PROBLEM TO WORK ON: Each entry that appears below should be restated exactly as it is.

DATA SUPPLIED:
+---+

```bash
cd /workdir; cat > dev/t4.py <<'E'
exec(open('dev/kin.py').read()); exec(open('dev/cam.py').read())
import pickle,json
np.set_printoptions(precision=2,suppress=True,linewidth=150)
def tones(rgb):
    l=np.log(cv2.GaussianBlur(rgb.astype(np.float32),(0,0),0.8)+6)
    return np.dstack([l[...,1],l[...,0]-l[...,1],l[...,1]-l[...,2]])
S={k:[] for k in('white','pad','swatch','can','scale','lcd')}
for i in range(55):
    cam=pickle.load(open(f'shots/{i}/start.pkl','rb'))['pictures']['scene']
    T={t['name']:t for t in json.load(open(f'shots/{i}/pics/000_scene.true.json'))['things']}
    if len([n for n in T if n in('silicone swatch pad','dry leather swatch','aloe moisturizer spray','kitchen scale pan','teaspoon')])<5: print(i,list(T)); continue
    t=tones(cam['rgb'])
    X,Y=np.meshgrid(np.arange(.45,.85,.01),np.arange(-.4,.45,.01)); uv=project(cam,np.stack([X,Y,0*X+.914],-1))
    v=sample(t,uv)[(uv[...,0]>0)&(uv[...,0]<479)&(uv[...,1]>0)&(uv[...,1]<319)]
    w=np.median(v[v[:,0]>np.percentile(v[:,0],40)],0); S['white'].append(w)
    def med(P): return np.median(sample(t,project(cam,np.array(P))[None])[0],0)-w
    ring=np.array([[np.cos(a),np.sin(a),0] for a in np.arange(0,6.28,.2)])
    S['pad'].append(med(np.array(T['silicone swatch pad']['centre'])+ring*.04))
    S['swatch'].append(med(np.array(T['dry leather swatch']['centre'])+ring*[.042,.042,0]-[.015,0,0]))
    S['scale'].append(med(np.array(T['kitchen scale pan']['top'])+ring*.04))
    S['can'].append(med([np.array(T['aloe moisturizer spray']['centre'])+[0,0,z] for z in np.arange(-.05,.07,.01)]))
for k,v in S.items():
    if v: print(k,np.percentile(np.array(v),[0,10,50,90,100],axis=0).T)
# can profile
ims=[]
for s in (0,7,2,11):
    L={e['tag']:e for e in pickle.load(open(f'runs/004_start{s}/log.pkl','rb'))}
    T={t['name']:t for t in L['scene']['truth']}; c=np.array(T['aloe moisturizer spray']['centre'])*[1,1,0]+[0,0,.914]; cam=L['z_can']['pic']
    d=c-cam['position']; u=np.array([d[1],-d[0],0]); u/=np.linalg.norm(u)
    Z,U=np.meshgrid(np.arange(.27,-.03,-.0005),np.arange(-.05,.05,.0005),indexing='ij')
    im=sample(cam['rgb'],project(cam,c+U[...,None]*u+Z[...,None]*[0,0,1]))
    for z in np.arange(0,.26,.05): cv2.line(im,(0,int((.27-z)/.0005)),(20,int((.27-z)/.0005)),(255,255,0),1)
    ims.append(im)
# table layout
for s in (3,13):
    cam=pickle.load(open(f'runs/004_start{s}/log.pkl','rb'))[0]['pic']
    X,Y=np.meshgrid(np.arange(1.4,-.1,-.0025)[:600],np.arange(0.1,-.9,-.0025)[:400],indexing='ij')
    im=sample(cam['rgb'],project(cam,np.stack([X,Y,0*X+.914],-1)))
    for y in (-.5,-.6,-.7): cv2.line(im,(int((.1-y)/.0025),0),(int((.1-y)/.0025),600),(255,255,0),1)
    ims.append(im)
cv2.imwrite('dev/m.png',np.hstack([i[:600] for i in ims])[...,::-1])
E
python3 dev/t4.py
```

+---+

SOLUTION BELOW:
```bash
cd /workdir; cat > dev/t4.py <<'E'
exec(open('dev/kin.py').read()); exec(open('dev/cam.py').read())
import pickle,json
np.set_printoptions(precision=2,suppress=True,linewidth=150)
def tones(rgb):
    l=np.log(cv2.GaussianBlur(rgb.astype(np.float32),(0,0),0.8)+6)
    return np.dstack([l[...,1],l[...,0]-l[...,1],l[...,1]-l[...,2]])
S={k:[] for k in('white','pad','swatch','can','scale','lcd')}
for i in range(55):
    cam=pickle.load(open(f'shots/{i}/start.pkl','rb'))['pictures']['scene']
    T={t['name']:t for t in json.load(open(f'shots/{i}/pics/000_scene.true.json'))['things']}
    if len([n for n in T if n in('silicone swatch pad','dry leather swatch','aloe moisturizer spray','kitchen scale pan','teaspoon')])<5: print(i,list(T)); continue
    t=tones(cam['rgb'])
    X,Y=np.meshgrid(np.arange(.45,.85,.01),np.arange(-.4,.45,.01)); uv=project(cam,np.stack([X,Y,0*X+.914],-1))
    v=sample(t,uv)[(uv[...,0]>0)&(uv[...,0]<479)&(uv[...,1]>0)&(uv[...,1]<319)]
    w=np.median(v[v[:,0]>np.percentile(v[:,0],40)],0); S['white'].append(w)
    def med(P): return np.median(sample(t,project(cam,np.array(P))[None])[0],0)-w
    ring=np.array([[np.cos(a),np.sin(a),0] for a in np.arange(0,6.28,.2)])
    S['pad'].append(med(np.array(T['silicone swatch pad']['centre'])+ring*.04))
    S['swatch'].append(med(np.array(T['dry leather swatch']['centre'])+ring*[.042,.042,0]-[.015,0,0]))
    S['scale'].append(med(np.array(T['kitchen scale pan']['top'])+ring*.04))
    S['can'].append(med([np.array(T['aloe moisturizer spray']['centre'])+[0,0,z] for z in np.arange(-.05,.07,.01)]))
for k,v in S.items():
    if v: print(k,np.percentile(np.array(v),[0,10,50,90,100],axis=0).T)
# can profile
ims=[]
for s in (0,7,2,11):
    L={e['tag']:e for e in pickle.load(open(f'runs/004_start{s}/log.pkl','rb'))}
    T={t['name']:t for t in L['scene']['truth']}; c=np.array(T['aloe moisturizer spray']['centre'])*[1,1,0]+[0,0,.914]; cam=L['z_can']['pic']
    d=c-cam['position']; u=np.array([d[1],-d[0],0]); u/=np.linalg.norm(u)
    Z,U=np.meshgrid(np.arange(.27,-.03,-.0005),np.arange(-.05,.05,.0005),indexing='ij')
    im=sample(cam['rgb'],project(cam,c+U[...,None]*u+Z[...,None]*[0,0,1]))
    for z in np.arange(0,.26,.05): cv2.line(im,(0,int((.27-z)/.0005)),(20,int((.27-z)/.0005)),(255,255,0),1)
    ims.append(im)
# table layout
for s in (3,13):
    cam=pickle.load(open(f'runs/004_start{s}/log.pkl','rb'))[0]['pic']
    X,Y=np.meshgrid(np.arange(1.4,-.1,-.0025)[:600],np.arange(0.1,-.9,-.0025)[:400],indexing='ij')
    im=sample(cam['rgb'],project(cam,np.stack([X,Y,0*X+.914],-1)))
    for y in (-.5,-.6,-.7): cv2.line(im,(int((.1-y)/.0025),0),(int((.1-y)/.0025),600),(255,255,0),1)
    ims.append(im)
cv2.imwrite('dev/m.png',np.hstack([i[:600] for i in ims])[...,::-1])
E
python3 dev/t4.py
```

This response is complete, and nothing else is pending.